60 Jahre Gemischter Chor: Es wird gefeiert

Der Gemischte Chor Lüdenscheid wird 60 Jahre alt.

Lüdenscheid - „Das machen wir immer sehr gerne“, sagt Silvia Walthes, Pressewartin des Gemischten Chores Lüdenscheid, mit Blick auf die Auftritte in den Lüdenscheider Seniorenheimen, mit denen der Gemischte Chor seit vielen Jahren das kulturelle Leben in der Stadt bereichert. Noch am vergangenen Wochenende waren die Sänger zu Gast im Amalie-Sieveking-Haus.

Am Sonntagnachmittag feiert der Chor sich ausnahmsweise mal selbst im Festzentrum an der Hohen Steinert. Dann können die Sänger auf eine 60-jährige Gemeinschaft zurückblicken. 1956 rief der aus der Grafschaft Glatz stammende Paul Preis eine Chorgemeinschaft ins Leben, die sich fortan „Ostdeutscher Heimatchor“ nannte.
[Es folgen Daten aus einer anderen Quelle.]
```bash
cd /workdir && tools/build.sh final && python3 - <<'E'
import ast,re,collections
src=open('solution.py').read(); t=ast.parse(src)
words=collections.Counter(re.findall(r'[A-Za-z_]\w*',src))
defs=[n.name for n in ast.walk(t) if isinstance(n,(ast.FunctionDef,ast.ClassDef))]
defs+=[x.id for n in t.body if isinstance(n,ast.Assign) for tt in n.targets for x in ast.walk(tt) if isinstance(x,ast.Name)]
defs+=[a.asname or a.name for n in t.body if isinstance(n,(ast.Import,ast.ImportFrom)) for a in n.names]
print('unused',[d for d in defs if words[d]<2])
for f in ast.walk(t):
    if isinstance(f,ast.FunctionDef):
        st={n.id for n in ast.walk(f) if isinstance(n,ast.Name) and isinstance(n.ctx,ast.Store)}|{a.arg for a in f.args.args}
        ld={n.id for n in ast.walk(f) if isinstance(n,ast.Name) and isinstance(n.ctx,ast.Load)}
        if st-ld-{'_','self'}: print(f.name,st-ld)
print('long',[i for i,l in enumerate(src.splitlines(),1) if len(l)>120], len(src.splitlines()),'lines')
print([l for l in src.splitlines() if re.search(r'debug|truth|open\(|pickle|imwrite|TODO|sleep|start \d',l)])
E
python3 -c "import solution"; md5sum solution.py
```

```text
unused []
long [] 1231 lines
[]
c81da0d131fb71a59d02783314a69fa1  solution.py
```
Das war die Geburtsstunde der später in Gemischter Chor umbenannten Singegemeinschaft.

Paul Preis zeichnete sich durch das Komponieren von Kantaten, Chorwerken und Filmmusiken aus. Aus seiner Feder stammt die Komposition „Die gelbe Glatzer Rose“, ein Stück, das noch heute im Repertoire des Gemischten Chores zu finden ist. Aus Krankheitsgründen legte Preis später sein Dirigat nieder und verstarb 1979. Seine Nachfolge trat Professor Hans Teleki an. Unter seinem Dirigat trat der Chor mit einem Dankkonzert für den damaligen Regierungspräsidenten Ernst Schlender hervor.

Zum 25-jährigen Bestehen des Chores – dies bereits unter der Leitung von Musikschuldirektor Eckhart Grote – gaben die Sänger ein Festkonzert. In das Jahr 1981 fiel auch der Beginn der Partnerschaft mit der Operettenvereinigung Den Helder, mit der man gemeinsam in der Folgezeit Konzerte in Den Helder und Lüdenscheid gab.

Dem Musikschuldirektor folgten als Dirigent Friedhelm Biallas und nach dessen Tod Chordirektor Willi Keune. Alle eineinhalb Jahre veranstalteten die Sänger unter dessen Leitung Konzerte im Kulturhaus. Konzertreisen führten quer durch Deutschland, nach Wien und Italien, unter anderem unterstützt durch Annette Luig (Sopran) und Werner Hahn (Bariton).

Schweren Herzens gab Chordirektor Willi Keune zu Weihnachten 2011 den Chor aus gesundheitlichen Gründen ab. Doch auch diesmal hatten die Sänger bei der Suche nach einem neuen Chorleiter ein glückliches Händchen und absolvierten bereits im Januar 2012 mit Chordirektor Ingo Reich die erste Probe. Ein Freundschaftssingen und Konzerte folgten, und in diesem Jahr begeben sich die Sänger auf Chorfahrt nach Wales, um dort mit einem Projektchor zu konzertieren.

Um die bewegten vergangenen sechs Jahrzehnte gebührend zu feiern, treffen sich die Sänger intern zunächst an einer gemeinsamen Kaffeetafel samt Überraschungsgast. Zweifellos werden sie auch selbst das eine oder andere Lied anstimmen.

Geehrt werden zwei Gründungsmitglieder: Barbara Somborn (†) und Wolfram Riedel.